First-time nominees to the eclectic ballot include Miles Davis, Cat Stevens, Blondie, the Paul Butterfield Band, the Dave Clark Five and the Sir Douglas Quintet.

First of all, I am having trouble remembering 1980 debuts, which is the criteria, but looking at the list of nominees just makes my stomach turn. Probably Sabbath, the Pistols and Skynyrd finally get in, but that should probably the only inductees. Those bands were the most influential of anybody. Geils, Mellencamp, Patti Smith had some successes and a couple great albums each, but they're not really what I call Hall of Fame, or even Hall of Lame worthy. Why do I even still care? Really, probably just to piss Jan Wenner off...

Friday, September 09, 2005

IPOD vs The Snob Revisited

I got some fine emails on the subject and I think the conclusion I have reached is this: The IPOD and the Hard Drive are replacing the CD and the album as the means for storing music.
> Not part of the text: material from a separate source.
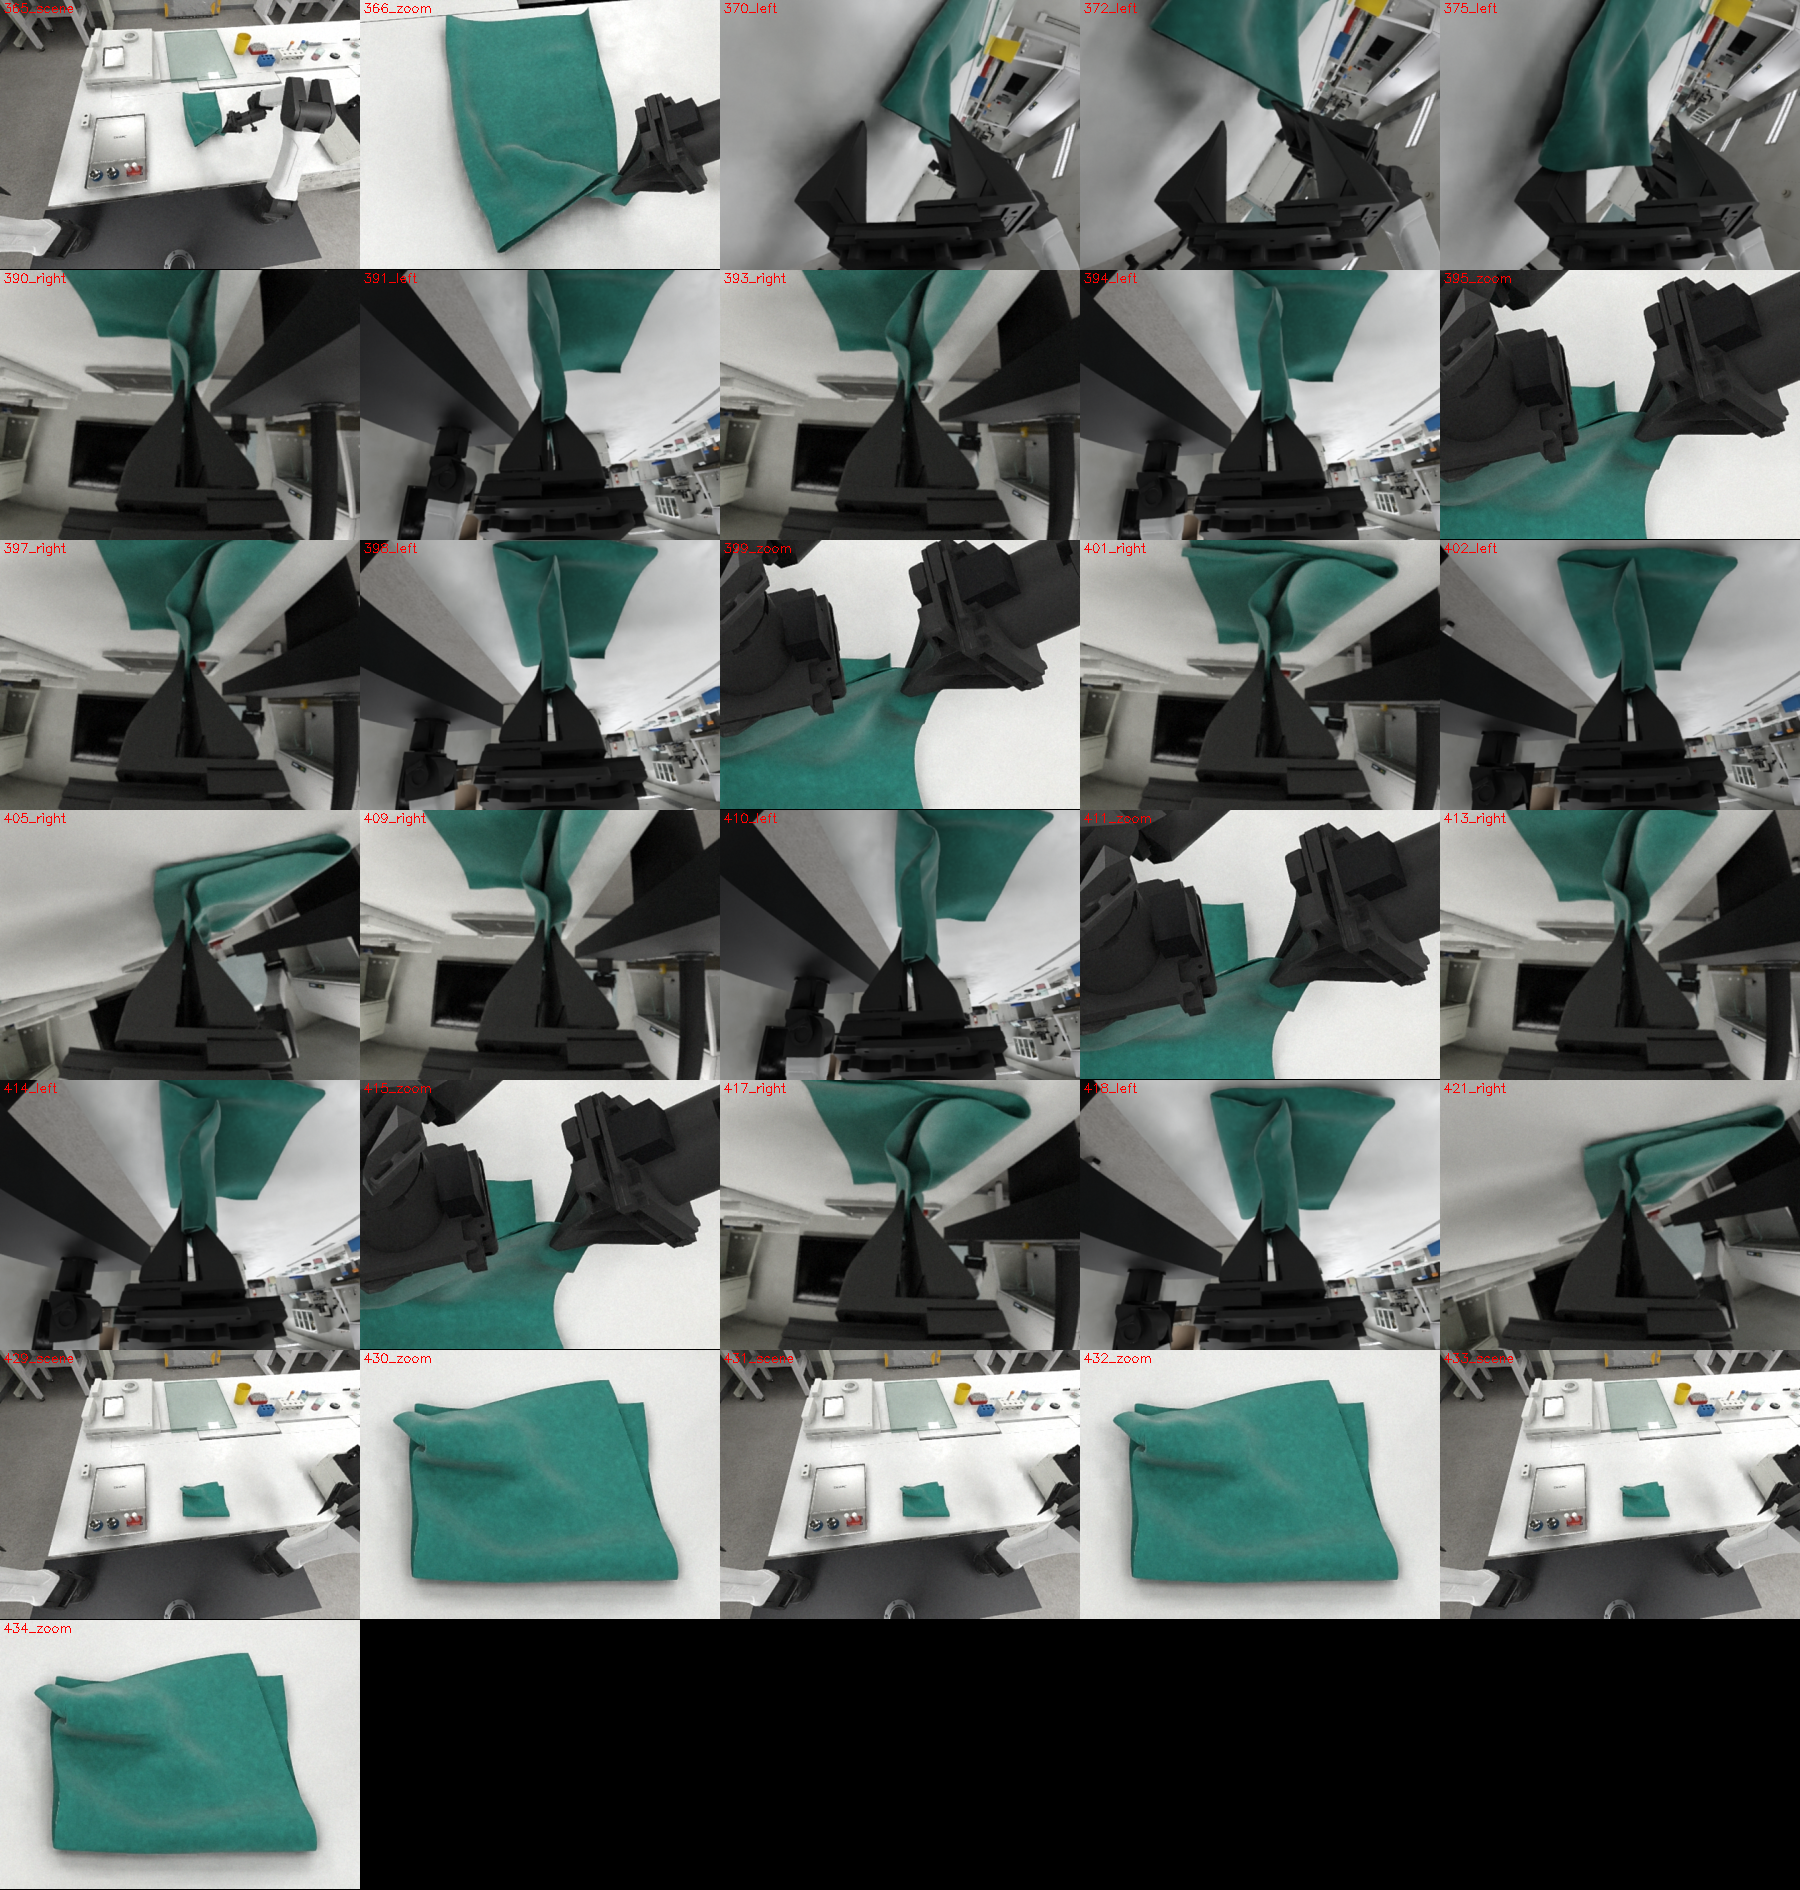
I understand the logic, have a portable device you can load 300 of your favorites on and hit random and groove on for weeks at a time. You can load your music collection onto your hard drive and never have to pack boxes full of CDs ever again when you move! [Marty's friend Kendall suggests, having an external 40 or 60 Gig drive just for music]

But I am old fashioned. I still like album cover art and reading the booklets while I listen to the music, ingraining the minutiae of who played guitar on what song or that Lindsey Buckingham sang harmony vocals on Warren Zevon's Poor Poor Pitiful Me... that's just me.

My argument was supposed to be that people who just load up other people's collections and never get beyond the stuff they know are just wasting space on their hard drive. But it was pointed out that somewhere in there, that person may find that gem that puts them onto the road of their next love, like finding the Damned or Generation X on some punk collection or Love and Rockets or Minutemen on the 80s box and moving beyond what they were and finding something NEW and becoming a music snob themselves.